Wednesday, December 30, 2009

What I made for Christmas

Well, there are another seven days until the end of Christmas, but at least the gift-giving moment is over and I can post some pictures of what I've achieved.

Some of you may remember this nightlight I made a while back:

Nightlight for young captains

It lives in my mother's kitchen now, but for Christmas, I made the following:

Christmas Nightlight

A Cracow on Christmas themed nightlight for my grandparents. They have lived in Cracow all their life, just steps from the wonderful St. Mary's Basilica and I know there are few things in the world they love more than their beautiful city.

Christmas Nightlight: The Mariacki ChurchThe nightlight is a huge improvement on the one with the ship, not only because of the materials I used but because of the experience I gained making the first light.

All of my nightlights so far are powered by two AA batteries. The lights are LEDs, so they are safe as far as heat is concerned and I expect them to last a very long time. As the shopkeep at the electricity store down the street said (to save on explanations, I told him I would be making a doll's house): "Oh, the kid will be bored with that house long before those LEDs burn out."

Well, I hope not. ;)

If you click on the photos, you will go to Flickr where you can see larger sizes and a whole set dedicated to what I've done in the nightlight world so far.

The reason I call them nightlights (and I think I need a better name) is because they can function as such. The LEDS are bright enough to light up a dark room, but not so bright that they disperse the darkness completely. My original idea was that people could put them on a child's dresser, and they could look at the scene before falling asleep.
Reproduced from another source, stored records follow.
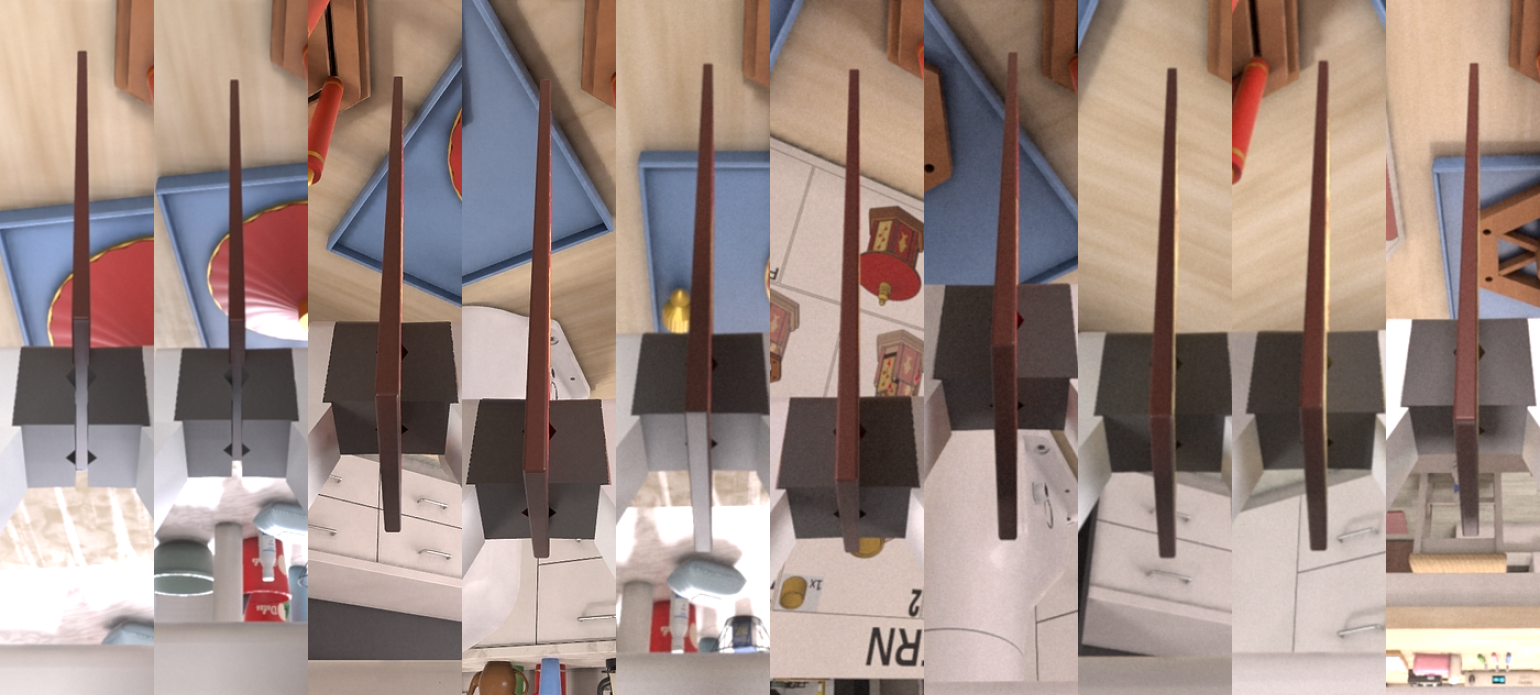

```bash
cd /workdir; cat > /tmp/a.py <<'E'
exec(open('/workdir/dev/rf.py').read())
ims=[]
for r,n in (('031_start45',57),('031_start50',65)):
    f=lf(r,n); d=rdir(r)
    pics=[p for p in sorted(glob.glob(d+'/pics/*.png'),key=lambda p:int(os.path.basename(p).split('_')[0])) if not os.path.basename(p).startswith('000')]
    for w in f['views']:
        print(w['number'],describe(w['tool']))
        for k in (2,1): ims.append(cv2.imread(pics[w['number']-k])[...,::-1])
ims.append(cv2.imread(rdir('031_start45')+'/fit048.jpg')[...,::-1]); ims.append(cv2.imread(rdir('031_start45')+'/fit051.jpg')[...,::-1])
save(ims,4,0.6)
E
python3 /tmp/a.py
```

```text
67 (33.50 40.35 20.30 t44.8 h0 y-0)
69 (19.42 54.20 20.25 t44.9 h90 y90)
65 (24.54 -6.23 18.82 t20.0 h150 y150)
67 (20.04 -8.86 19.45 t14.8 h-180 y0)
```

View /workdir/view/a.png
Something for good dreams...

Christmas Nightlight: Cracow Christmas Nightlight: The Lajkonik

Another gift I made was this apartment block for my sister:

House Nightlight

It is made out of an empty wine-box, as the more perceptive drinkers have probably noticed.;) I like recycling. And there is a trick to it. When you press the doorbell, the windows light up, and when you look through the windows...
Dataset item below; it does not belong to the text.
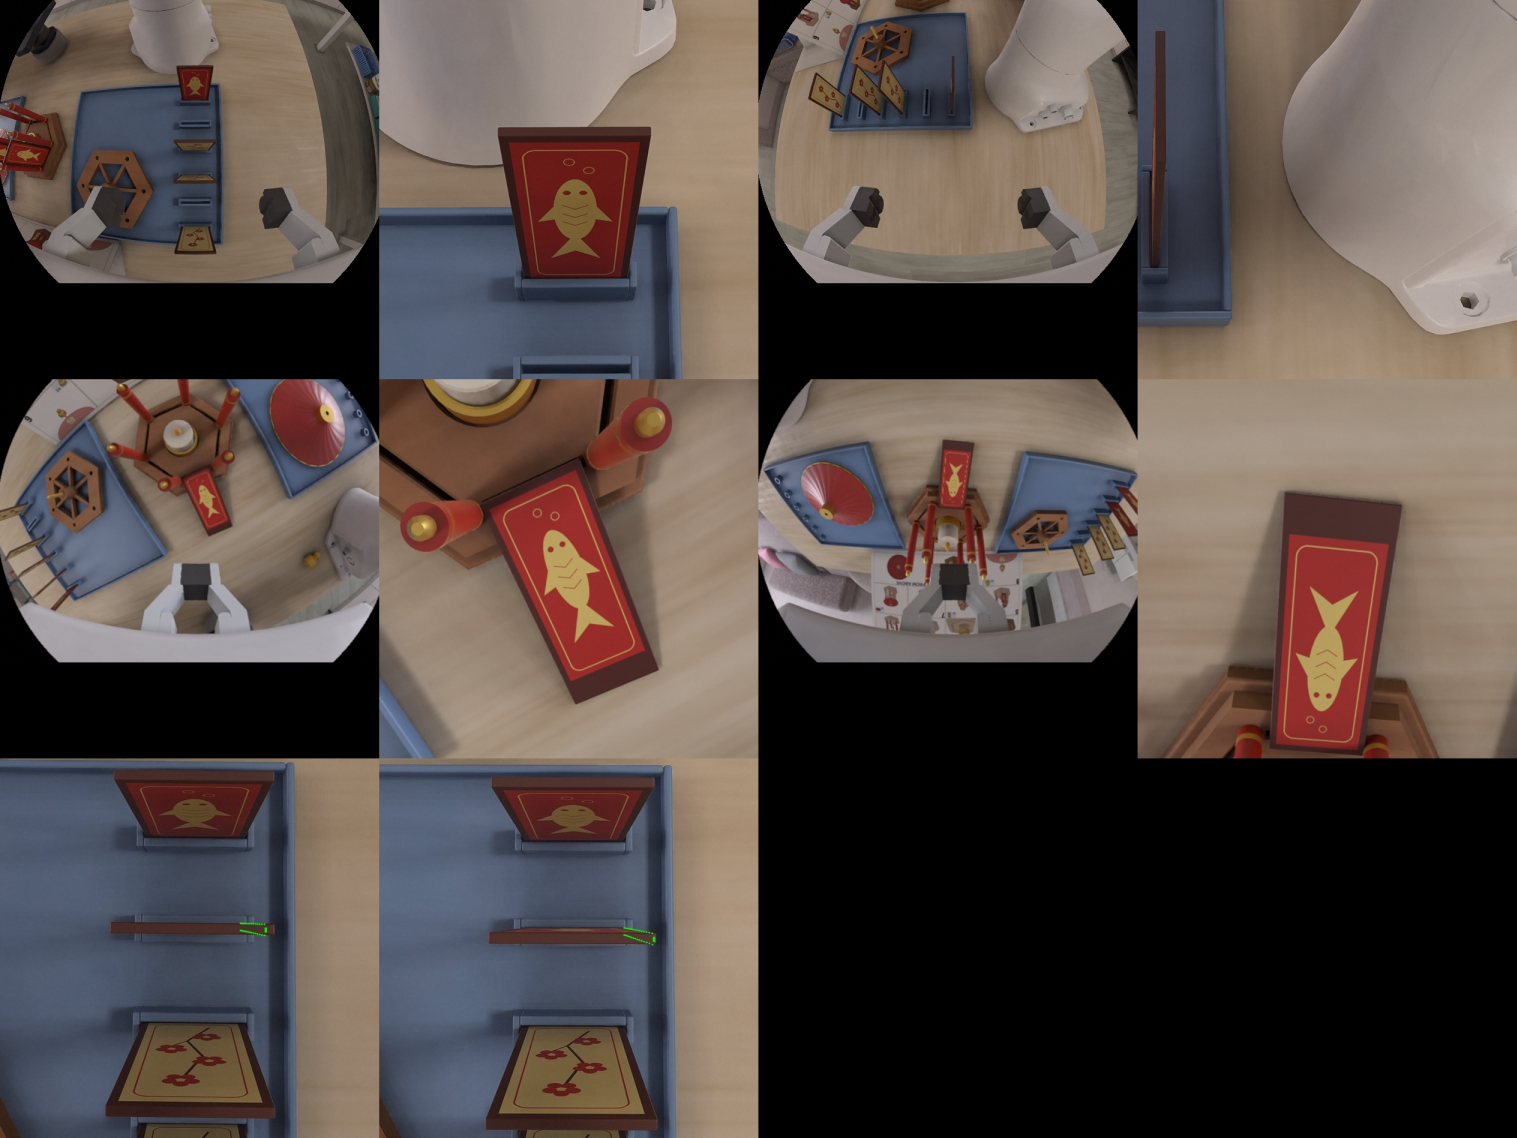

House Nightlight will see little people.

House Nightlight: Bookworm
House Nightlight: Dinner
House Nightlight: Young person's room
The box is wooden, but everything inside except for the occasional scrap fabric curtain is made out of paper. Like in the Cracow scene, every single little person and piece of furniture are hand drawn and painted.

I have two more houses like this in the making, back in Lodz, I can't wait to get my hands on them again. They will be a lot nicer than this first one- again I have learned which materials are best and how to put everything together properly.

As before, the whole thing takes two AA batteries, and replacement is fairly easy. The lights are LEDs. I love LEDs. They're so handy and so efficient.

Like I said, I painted the people and furniture myself, but some of the wallpaper is actually origami paper...I was never any good at making anything but cranes, and I had a packet which I'd received as a gift lying in my paper box for a good few years.

This, dear friends, is why I never throw anything out! All sorts of scraps and odds and ends have found their way into these nightlights. The windowsills on the house, for example, are made out of cat food tins. Oh, yes. I wash all my cans and save them, they are extremely useful, if only for holding my various pens, pencils, and markers.

I made two more nightlights like these, but I will save them for another post. One of them has still not been delivered to the person I made it for, and on the off-chance that this person reads my blog, I wouldn't want the surprise spoiled.

A good post, I think, to end the year with.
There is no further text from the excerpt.